To have found Pearl, someone whom he did like, someone who gave to children without vanity, without expectation of reward— that was Pearl all right, a woman of apparently limitless self-sacrifice and patience — to have found her and for Luke to already know and like her … it was a miracle. Surely Eric would understand that.

So — nervous — Nina told Eric about her conversation with Pearl. Eric had begun to watch a videotape of a cable show about the stock market and he asked her to wait until it was over. She sat patiently while Eric shouted answers to the people on the program, applauding or booing as if the opinions were base hits or errors. Finally he listened to Nina. Eric nodded, said great, and that he would arrange to be home early any day that Pearl could come by. But Eric’s legs jiggled up and down, his eyes became solemn (like Luke’s thoughtful, worried look before nap time), and it was obvious to Nina that Eric was scared by the prospect of leaving his son in the care of a stranger.

She finally understood, after two years, that Luke was a possession of Eric’s. Not one of many, but the possession. Eric loved only through ownership, so for him the emotion wasn’t false, it was real love. Nevertheless, it required performance, that Luke, like some stock, gain in value and popularity. Eric ended every night with a prayerful litany: “Luke remembered such and such Luke can say such and such, he listens when I read, he’s so handsome—” and so on. All of that was true, but this wasn’t pleasure, it was pride.

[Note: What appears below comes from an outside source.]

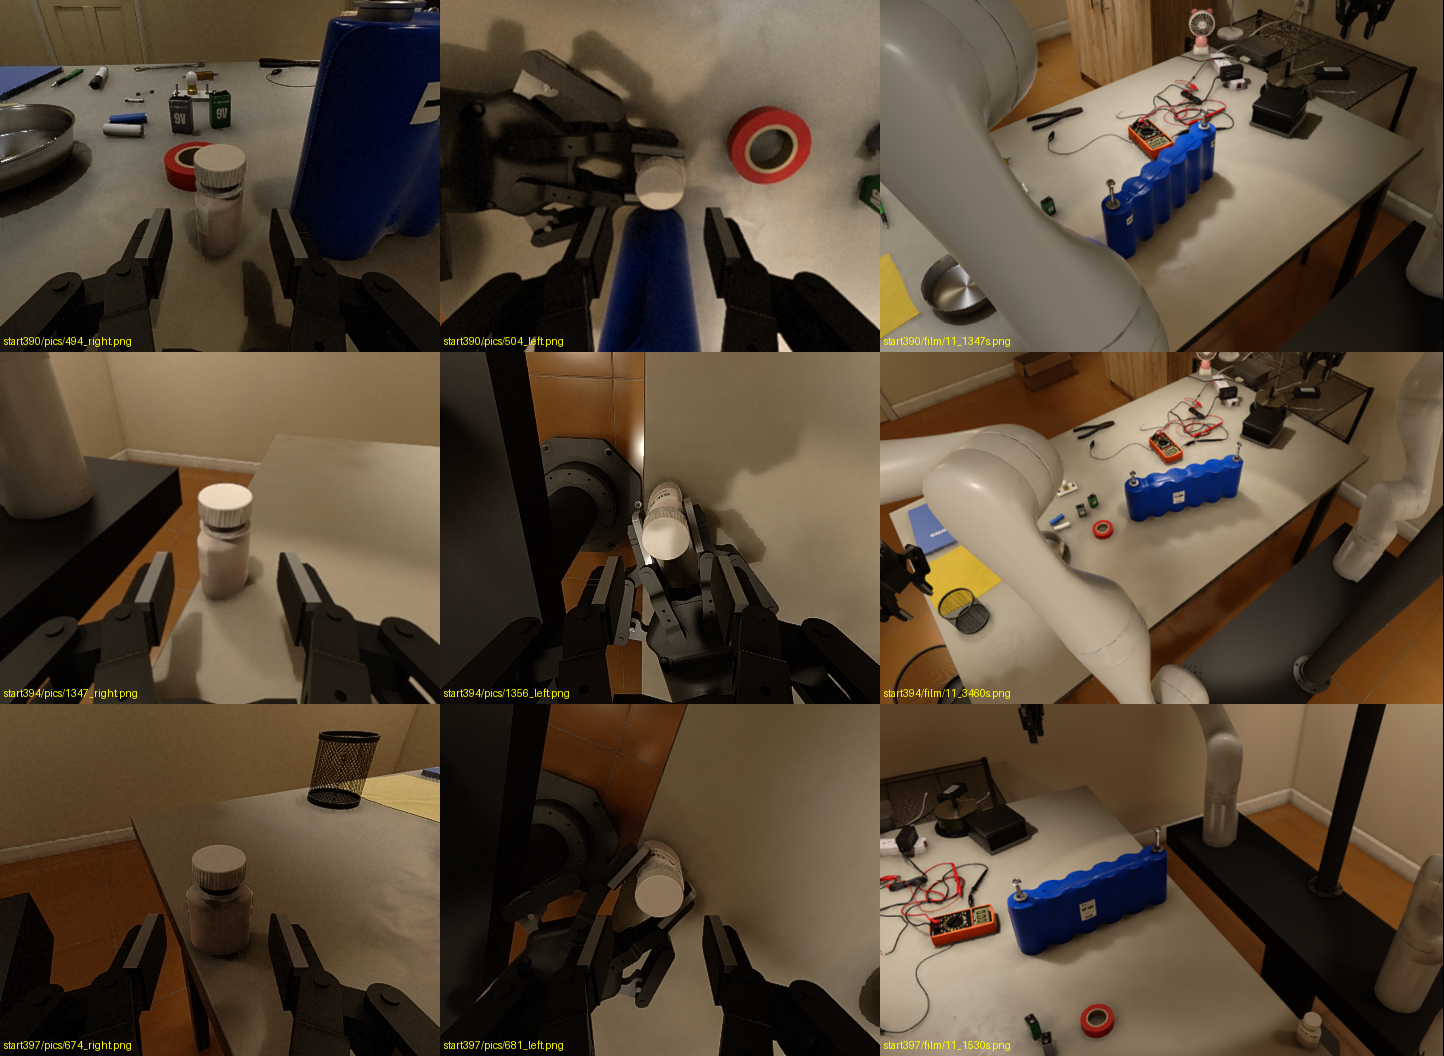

She almost hated Eric for the way he loved Luke. She felt jealous of the admiration, fearful of its hubris, and worried by the implication of pressure in the future. Eric had already begun to fuss about Luke’s education, clipping articles about the IQ test used for admittance to private nursery schools. He assessed the motor and language skills of other children in the park, noting that Luke was taller than others his age, and had a much larger vocabulary. He bragged about Luke’s remarkable memory to their friends, and worst of all, Eric’s conversations with Nina were always about Luke. Eric laughed about Luke; he hugged Luke as if he were clutching a life preserver; he taped the financial TV shows to have more time to play with Luke and watched them during the few hours she and Eric were alone. All of Eric’s energies were directed at the stock market and at Luke; there was nothing for her.